Interest income for ESS is accrued using the interest method, based upon the expected yield from the ESS through the expected life of the underlying mortgages. Changes to the expected interest yield result in a change in fair value which is recorded in Interest income .

Derivative Financial Instruments

In its mortgage loan origination activities, the Company makes contractual commitments to mortgage loan applicants to originate mortgages at specified interest rates (“interest rate lock commitments” or “IRLCs”). These commitments are accounted for as derivative financial instruments. The Company manages the risk created by IRLCs relating to mortgage loans acquired for sale by entering into forward sale agreements to sell the resulting mortgage loans and by the purchase and sale of interest rate options and futures. Such agreements are also accounted for as derivative financial instruments. These instruments may also be used to manage the risk created by changes in interest rates on certain of the MBS and MSRs the Company holds. The Company classifies its IRLCs as “Level 3” fair value financial statement items and the derivative financial instruments it acquires to manage the risks created by IRLCs and from holding MBS, mortgage loans pending sale and MSRs as “Level 1” or “Level 2” fair value financial statement items.

The Company enters into CRT Agreements whereby it retains a portion of the credit risk relating to mortgage loans it sells into Fannie Mae guaranteed securitizations in exchange for a portion of the contractual guarantee fee related to such securitizations. These investments are classified as “Level 3” fair value financial statement items.

All other derivative financial instruments are used for risk management activities.

The Company accounts for its derivative financial instruments as free-standing derivatives. The Company does not designate its derivative financial instruments for hedge accounting. All derivative financial instruments are recognized on the balance sheet at fair value with changes in fair value being reported in current period income. The fair value of the Company’s derivative financial instruments is included in Derivative assets and Derivative liabilities and changes in fair value are included in Net gain on mortgage loans acquired for sale , in Net gain on investments or in Net mortgage loan servicing fees , as applicable, in the Company’s consolidated statements of income.

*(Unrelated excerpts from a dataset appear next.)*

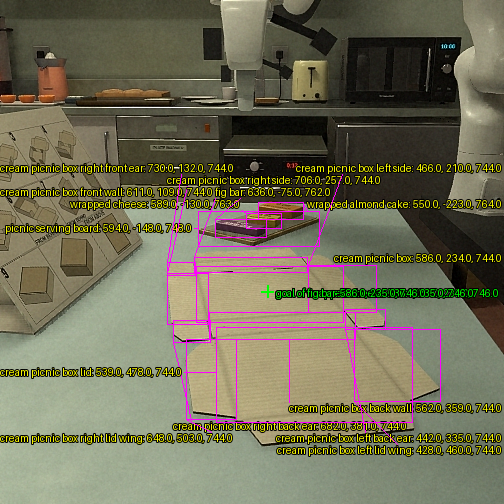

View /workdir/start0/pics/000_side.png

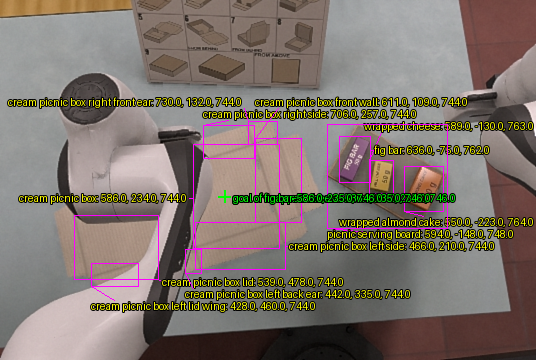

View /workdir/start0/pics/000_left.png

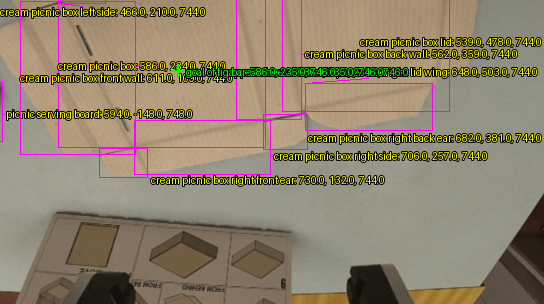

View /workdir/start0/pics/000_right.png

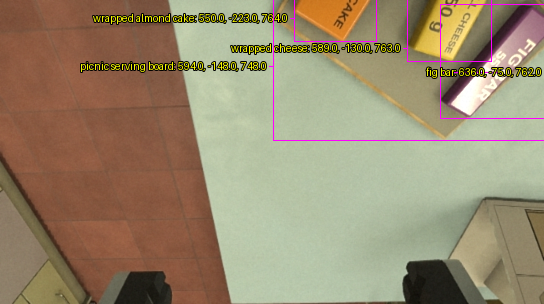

When the Company has master netting agreements with its derivatives counterparties, the Company nets its counterparty positions along with any cash collateral received from or delivered to the counterparty.

Real Estate Acquired in Settlement of Loans

REO is measured at the lower of the acquisition cost of the property (as measured by cost in the case of purchased REO; or the fair value of the mortgage loan immediately before REO acquisition in the case of acquisition in settlement of a loan) or its fair value reduced by estimated costs to sell. The Company categorizes REO as a “Level 3” fair value financial statement item. Changes in fair value to levels that are less than or equal to acquisition cost and gains or losses on sale of REO are recognized in the consolidated statements of income under the caption Results of real estate acquired in settlement of loans .

Mortgage Servicing Rights

MSRs arise from contractual agreements between the Company and investors (or their agents) in mortgage securities and mortgage loans. Under these contracts, the Company is obligated to provide mortgage loan servicing functions in exchange for fees and other remuneration. The servicing functions typically performed include, among other responsibilities, collecting and remitting mortgage loan payments; responding to borrower inquiries; accounting for principal and interest, holding custodial (impound) funds for payment of property taxes and insurance premiums; counseling delinquent mortgagors; and supervising the acquisition and disposition of REO. The Company has engaged PFSI to provide these services on its behalf.

The Company recognizes MSRs initially at their fair values, either as proceeds from sales of mortgage loans where the Company assumes the obligation to service the mortgage loan in the sale transaction, or from the purchase of MSRs. The precise fair value of MSRs is difficult to determine because MSRs are not actively traded in observable stand-alone markets. Considerable judgment is required to estimate the fair values of these assets and the exercise of such judgment can significantly affect the Company’s earnings. Therefore, the Company categorizes its MSRs as “Level 3” fair value financial statement items.

The fair value of MSRs is derived from the net positive cash flows associated with the servicing contracts. The Company receives a servicing fee of generally 0.250% annually on the remaining outstanding principal balances of conventional mortgage loans. The servicing fees are collected from the monthly payments made by the mortgagors. The Company generally receives other remuneration including rights to various mortgagor-contracted fees such as late charges and collateral reconveyance charges and the Company is generally entitled to retain any interest earned on funds held pending remittance of mortgagor principal, interest, tax and insurance payments.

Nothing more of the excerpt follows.